Устойчивая корреляция марксизма вообще и коммунизма в частности с политической и/или экономической отсталостью должна бы вызывать большое любопытство у социологов. Но нет: проблема, как правило, игнорируется, либо, ещё того хуже, от неё отделываются отговоркой, что отсталые страны «не были готовы к социализму» и поэтому извратили марксизм. А следовало бы задать реальный (и, стало быть, квазимарксистский) вопрос: в силу какой логики марксизм приобретает социальную базу и актуальность исключительно в отсталых регионах?
В общих чертах ответ заключается в том, что марксизм делает капитализм заманчивым в двух аспектах: он оказывается самым созидательным «способом производства» в истории и в то же время необходимой предпосылкой для выхода за рамки этой эксплуататорской истории посредством достижения социализма. В результате интеллектуалы в отсталых странах обращаются к марксизму, желая сначала подняться на уровень передового Запада, а затем — побить его козыри, став социалистическим обществом.
Итак, единственный удачный продукт провалившейся революции 1848 г. — марксизм — выступил в роли связующего звена между французской и русской революциями, двумя узловыми пунктами современной революционной традиции. Трансцендентальная немецкая теория завершения французской революции спустилась на землю в грубой практике русской революции. И в совокупности эти три стадии идеологической эскалации дали нам базовые категории, с помощью которых мы рассуждаем обо всех революциях[292].
Именно это обстоятельство исказило наше восприятие революции в России, поскольку мы упорно расцениваем её либо как исполнение сценария Маркса для социалистического 1848 г., либо как измену ему. Однако предполагаемый сценарий германского 1789 г. «на более высоком уровне» сработал в условиях российского «особого пути» в 1917 г. не лучше, чем в первый раз во вступившей на свой «особый путь» Германии в 1848 г. В результате ленинская революция стала в одно и то же время и осуществлением, и предательством идей Маркса: применение инструментальной программы марксизма на практике обернулось отступлением от нравственного идеала социальной справедливости, изначально одушевлявшего его систему. Если бы Гегелю довелось стать свидетелем подобного исхода, он вряд ли сильно удивился бы, ведь таково «лукавство разума» в истории.
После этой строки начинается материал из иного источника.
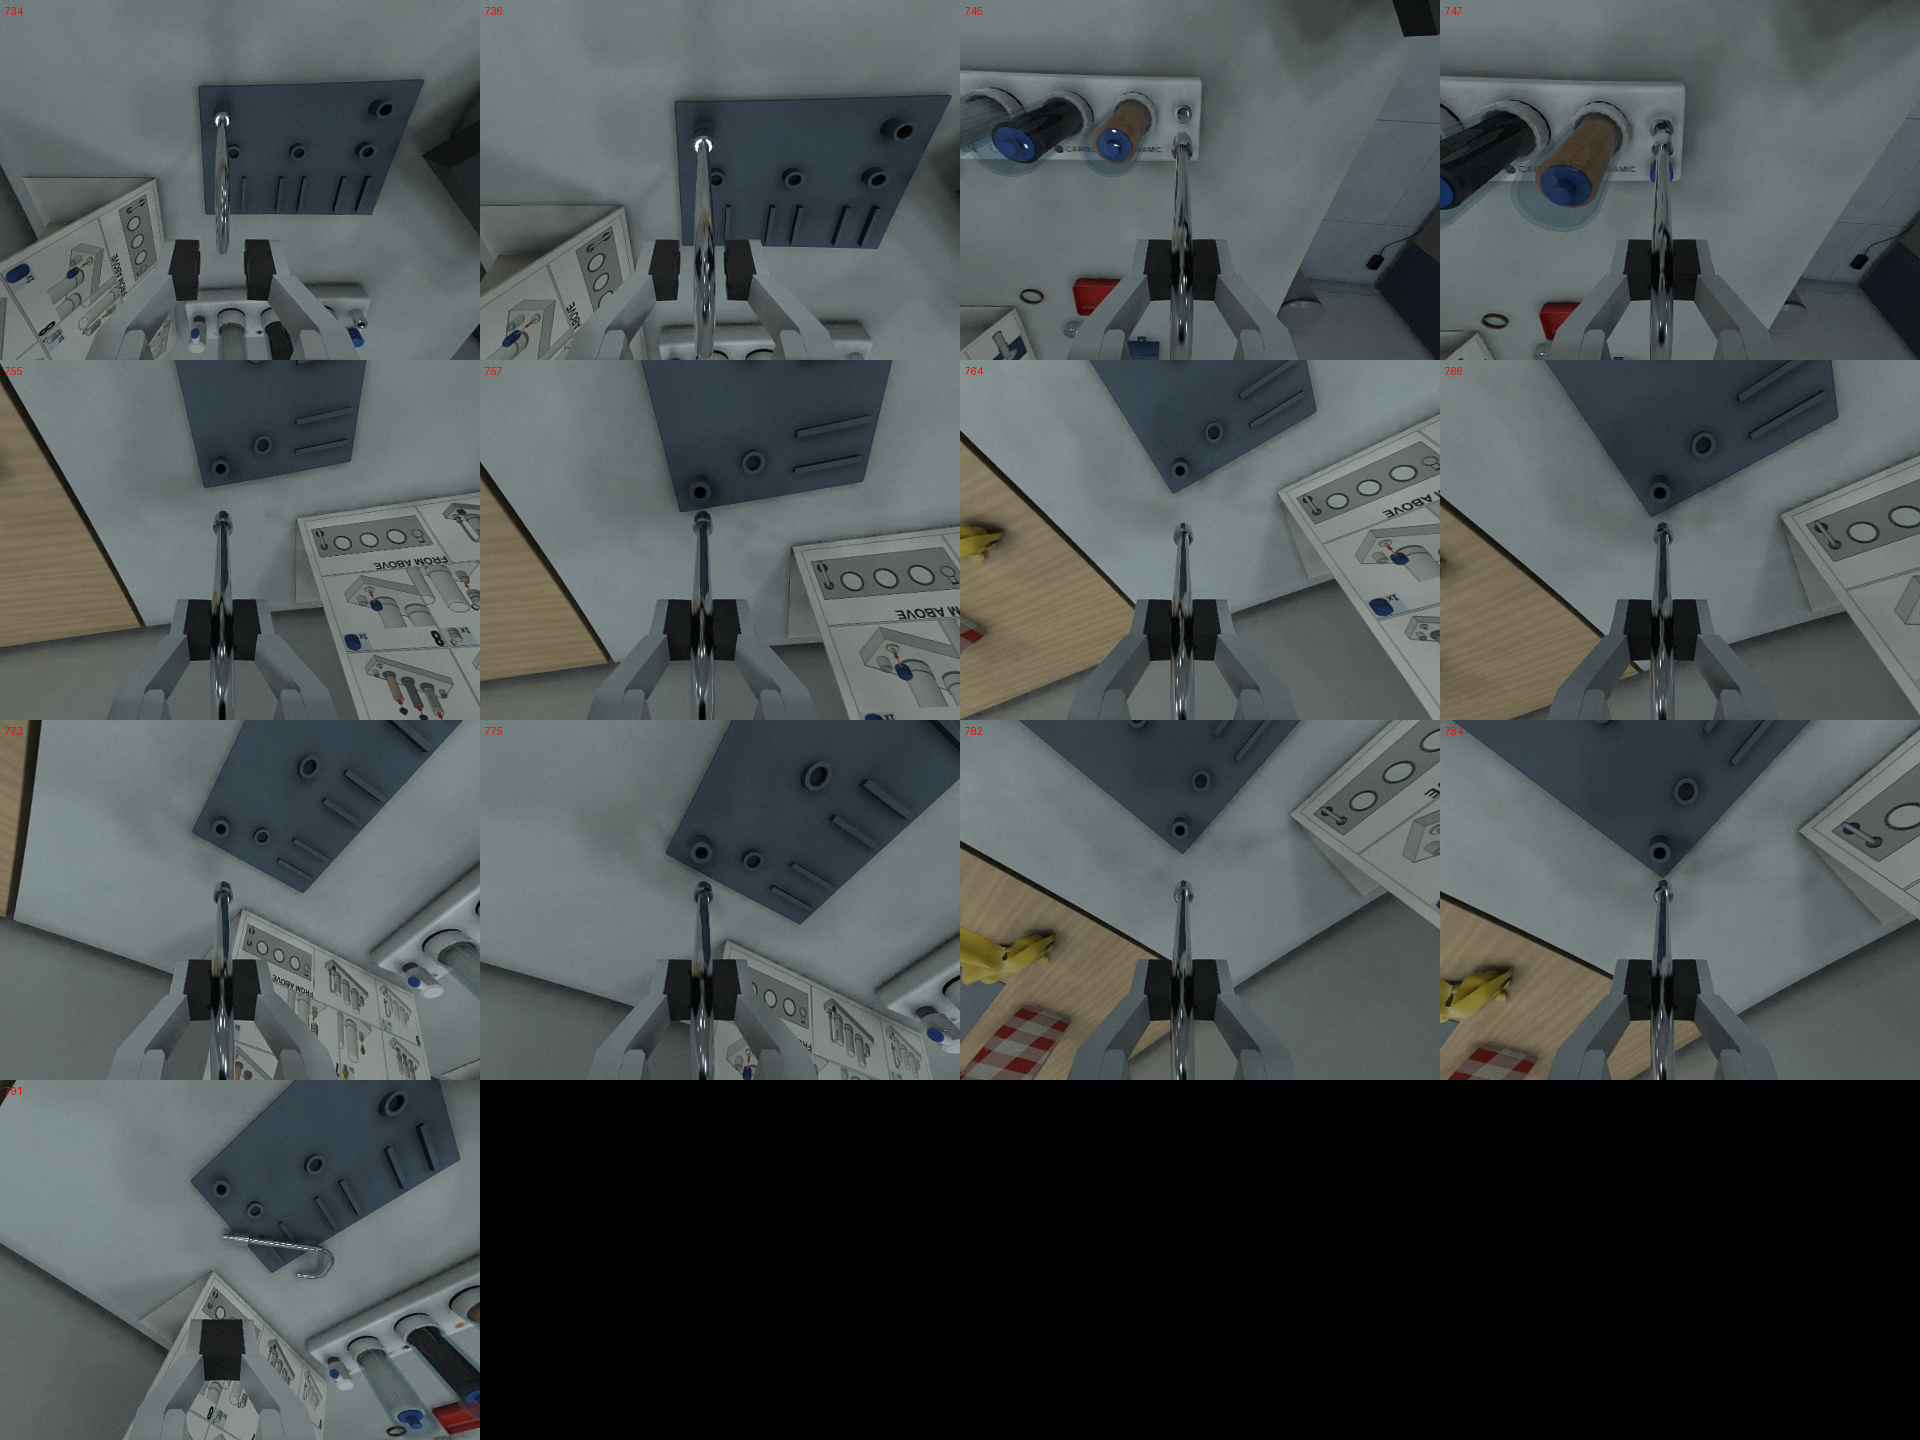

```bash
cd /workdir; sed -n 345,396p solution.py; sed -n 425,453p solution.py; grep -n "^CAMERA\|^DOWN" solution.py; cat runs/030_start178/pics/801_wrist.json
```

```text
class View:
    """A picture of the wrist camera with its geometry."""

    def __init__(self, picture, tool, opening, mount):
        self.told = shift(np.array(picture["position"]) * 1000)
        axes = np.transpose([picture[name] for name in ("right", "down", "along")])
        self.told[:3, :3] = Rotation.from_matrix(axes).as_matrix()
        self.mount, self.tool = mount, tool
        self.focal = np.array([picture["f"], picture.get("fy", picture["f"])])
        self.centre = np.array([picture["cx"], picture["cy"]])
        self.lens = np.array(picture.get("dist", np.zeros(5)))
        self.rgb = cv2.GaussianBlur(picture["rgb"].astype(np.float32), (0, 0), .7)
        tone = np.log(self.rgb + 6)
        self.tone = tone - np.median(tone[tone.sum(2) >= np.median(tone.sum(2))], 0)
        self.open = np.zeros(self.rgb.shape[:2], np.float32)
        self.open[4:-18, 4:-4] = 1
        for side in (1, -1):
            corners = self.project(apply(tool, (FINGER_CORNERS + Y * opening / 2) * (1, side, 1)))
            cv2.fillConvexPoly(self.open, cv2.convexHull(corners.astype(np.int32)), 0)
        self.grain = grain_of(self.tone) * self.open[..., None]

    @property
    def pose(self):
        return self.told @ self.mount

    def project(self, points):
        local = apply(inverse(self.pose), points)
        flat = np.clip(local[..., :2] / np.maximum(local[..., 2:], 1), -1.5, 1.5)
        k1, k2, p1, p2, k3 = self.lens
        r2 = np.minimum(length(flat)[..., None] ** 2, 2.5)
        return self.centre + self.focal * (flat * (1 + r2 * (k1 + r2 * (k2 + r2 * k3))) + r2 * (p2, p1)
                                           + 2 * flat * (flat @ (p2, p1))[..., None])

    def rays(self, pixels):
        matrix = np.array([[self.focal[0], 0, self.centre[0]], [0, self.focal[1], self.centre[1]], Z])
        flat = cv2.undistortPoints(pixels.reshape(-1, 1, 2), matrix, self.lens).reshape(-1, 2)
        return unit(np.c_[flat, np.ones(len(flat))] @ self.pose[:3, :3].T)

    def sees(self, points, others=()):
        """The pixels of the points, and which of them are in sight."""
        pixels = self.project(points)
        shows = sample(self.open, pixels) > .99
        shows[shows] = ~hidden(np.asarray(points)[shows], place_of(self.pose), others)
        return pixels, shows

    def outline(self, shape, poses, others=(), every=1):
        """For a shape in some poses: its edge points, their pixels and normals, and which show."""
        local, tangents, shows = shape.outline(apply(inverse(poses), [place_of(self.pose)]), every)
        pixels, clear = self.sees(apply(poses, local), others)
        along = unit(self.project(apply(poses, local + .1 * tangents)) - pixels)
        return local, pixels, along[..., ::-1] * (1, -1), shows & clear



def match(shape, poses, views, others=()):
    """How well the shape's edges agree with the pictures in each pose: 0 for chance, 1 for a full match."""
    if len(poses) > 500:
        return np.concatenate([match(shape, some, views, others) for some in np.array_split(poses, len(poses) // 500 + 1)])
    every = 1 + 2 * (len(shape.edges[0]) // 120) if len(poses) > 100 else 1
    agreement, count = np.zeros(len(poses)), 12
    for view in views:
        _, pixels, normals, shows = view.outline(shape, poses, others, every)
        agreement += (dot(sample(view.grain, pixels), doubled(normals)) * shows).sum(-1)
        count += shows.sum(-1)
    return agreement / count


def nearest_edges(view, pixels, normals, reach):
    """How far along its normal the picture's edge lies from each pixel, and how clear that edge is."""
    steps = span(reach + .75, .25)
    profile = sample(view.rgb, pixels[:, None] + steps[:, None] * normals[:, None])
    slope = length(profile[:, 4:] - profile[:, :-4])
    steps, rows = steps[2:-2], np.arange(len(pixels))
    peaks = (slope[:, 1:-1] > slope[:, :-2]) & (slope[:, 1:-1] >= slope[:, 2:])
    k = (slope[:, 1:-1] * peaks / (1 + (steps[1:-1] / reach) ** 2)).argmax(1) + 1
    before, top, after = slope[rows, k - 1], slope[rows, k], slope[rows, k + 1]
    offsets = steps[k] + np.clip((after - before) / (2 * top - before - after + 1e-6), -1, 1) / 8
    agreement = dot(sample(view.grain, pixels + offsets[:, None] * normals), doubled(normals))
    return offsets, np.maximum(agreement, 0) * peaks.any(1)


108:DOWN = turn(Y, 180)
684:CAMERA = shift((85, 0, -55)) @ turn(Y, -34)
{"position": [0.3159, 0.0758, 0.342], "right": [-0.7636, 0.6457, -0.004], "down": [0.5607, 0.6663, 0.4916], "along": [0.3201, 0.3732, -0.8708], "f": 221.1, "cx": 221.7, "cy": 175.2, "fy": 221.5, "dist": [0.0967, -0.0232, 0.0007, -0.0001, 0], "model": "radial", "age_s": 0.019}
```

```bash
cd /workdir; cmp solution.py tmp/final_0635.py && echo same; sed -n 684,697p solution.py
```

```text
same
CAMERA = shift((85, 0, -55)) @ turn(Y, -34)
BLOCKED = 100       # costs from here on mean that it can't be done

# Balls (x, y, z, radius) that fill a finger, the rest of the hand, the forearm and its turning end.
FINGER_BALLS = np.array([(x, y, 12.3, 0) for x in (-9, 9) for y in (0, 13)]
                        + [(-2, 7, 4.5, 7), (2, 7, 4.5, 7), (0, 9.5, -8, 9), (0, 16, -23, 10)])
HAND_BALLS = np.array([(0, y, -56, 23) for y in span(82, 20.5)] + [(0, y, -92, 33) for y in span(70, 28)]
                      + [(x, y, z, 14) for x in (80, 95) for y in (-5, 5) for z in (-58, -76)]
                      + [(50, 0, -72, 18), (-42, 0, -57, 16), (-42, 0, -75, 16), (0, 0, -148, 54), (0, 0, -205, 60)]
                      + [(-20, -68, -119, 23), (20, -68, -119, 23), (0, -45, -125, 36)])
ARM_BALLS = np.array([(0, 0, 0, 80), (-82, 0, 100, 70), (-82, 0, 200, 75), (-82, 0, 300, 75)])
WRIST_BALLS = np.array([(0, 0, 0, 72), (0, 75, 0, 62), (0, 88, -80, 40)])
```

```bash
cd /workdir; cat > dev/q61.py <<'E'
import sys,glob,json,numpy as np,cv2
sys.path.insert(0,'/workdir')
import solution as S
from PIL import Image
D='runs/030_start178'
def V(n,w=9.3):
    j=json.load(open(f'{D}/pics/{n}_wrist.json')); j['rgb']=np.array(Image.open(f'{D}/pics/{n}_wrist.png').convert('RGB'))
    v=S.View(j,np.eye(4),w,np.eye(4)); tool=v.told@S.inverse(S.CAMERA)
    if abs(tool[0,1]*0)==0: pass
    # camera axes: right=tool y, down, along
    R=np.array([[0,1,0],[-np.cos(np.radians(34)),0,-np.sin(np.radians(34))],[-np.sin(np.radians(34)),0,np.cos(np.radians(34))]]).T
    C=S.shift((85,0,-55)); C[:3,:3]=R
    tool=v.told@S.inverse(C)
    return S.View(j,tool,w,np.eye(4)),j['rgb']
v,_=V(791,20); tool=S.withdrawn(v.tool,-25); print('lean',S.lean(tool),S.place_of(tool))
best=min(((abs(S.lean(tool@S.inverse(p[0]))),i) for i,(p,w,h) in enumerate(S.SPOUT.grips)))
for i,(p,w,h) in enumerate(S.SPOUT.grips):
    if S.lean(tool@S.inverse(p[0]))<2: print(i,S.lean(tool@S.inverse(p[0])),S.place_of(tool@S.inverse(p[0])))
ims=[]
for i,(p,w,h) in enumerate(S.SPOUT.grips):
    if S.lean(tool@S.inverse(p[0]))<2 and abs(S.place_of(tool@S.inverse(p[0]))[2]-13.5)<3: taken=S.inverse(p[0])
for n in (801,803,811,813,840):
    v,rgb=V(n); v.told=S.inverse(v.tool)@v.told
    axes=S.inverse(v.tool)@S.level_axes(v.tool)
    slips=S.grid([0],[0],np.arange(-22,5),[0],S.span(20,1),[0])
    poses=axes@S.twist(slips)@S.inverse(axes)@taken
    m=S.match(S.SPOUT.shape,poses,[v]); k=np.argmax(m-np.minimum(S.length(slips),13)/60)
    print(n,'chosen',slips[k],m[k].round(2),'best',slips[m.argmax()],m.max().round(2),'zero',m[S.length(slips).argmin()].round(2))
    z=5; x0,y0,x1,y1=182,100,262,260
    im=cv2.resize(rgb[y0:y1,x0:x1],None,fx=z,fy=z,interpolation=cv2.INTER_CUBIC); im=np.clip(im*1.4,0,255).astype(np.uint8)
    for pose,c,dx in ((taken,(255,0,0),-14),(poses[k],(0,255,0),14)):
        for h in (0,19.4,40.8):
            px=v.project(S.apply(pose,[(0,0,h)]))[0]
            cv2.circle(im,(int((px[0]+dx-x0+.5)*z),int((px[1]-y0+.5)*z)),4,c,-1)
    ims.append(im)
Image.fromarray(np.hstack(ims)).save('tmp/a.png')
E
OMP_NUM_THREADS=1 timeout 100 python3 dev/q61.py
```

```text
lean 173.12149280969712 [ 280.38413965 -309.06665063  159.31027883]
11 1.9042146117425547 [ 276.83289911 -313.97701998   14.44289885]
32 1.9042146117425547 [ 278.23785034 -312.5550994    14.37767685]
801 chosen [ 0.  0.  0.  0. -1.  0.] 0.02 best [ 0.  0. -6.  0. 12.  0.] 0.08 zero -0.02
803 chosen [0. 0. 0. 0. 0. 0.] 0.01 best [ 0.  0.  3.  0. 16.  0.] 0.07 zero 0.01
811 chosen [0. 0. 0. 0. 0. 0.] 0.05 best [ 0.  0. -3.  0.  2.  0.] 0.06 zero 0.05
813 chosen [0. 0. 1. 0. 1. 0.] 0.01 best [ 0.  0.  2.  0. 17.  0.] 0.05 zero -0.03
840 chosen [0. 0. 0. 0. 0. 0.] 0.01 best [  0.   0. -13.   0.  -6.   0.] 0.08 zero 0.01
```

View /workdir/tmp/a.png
Вызвала первую социалистическую революцию опять же не динамика классовой борьбы, а политика — в форме влияния Первой мировой войны на менее всего реформированный «старый режим» Европы, Россию.
11. Красный Октябрь. Революция ради конца всех революций
Чем дальше на восток Европы, тем, в политическом отношении, слабее, трусливее и подлее становится буржуазия и тем большие культурные и политические задачи выпадают на долю пролетариата.
Гуляет ветер, порхает снег.
Идут двенадцать человек…
Стоит буржуй на перекрёстке
И в воротник упрятал нос…
Стоит буржуй, как пёс голодный,
Стоит безмолвный, как вопрос.
И старый мир, как пёс безродный,
Стоит за ним, поджавши хвост...
Вперёд, вперёд,
Рабочий народ!
— Эй, товарищ, будет худо,
Выходи, стрелять начнём!
Трах-тах-тах...
…Так идут державным шагом,
Позади — голодный пёс,
Впереди — с кровавым флагом,
И за вьюгой невидим,
И от пули невредим,
Нежной поступью надвьюжной,
Снежной россыпью жемчужной,
В белом венчике из роз —
Впереди — Исус Христос.
Учение Маркса всесильно, потому что оно верно.
Русская революция постоянно упоминается в этой книге, ибо она отбрасывает длинную тень, влияя на наше понимание всех предыдущих революций. Как XIX в. жил, словно под гипнотическим влиянием Французской революции, так и ленинский Октябрь околдовал весь XX в. И, поскольку он являлся предполагаемой конечной точкой человеческого прогресса (процесса, в начальной точке которого стояли Гус и Жижка), предложенные им объяснительные категории содержались, а зачастую и доминировали в историографии любой революции со времён Гуса и Жижки.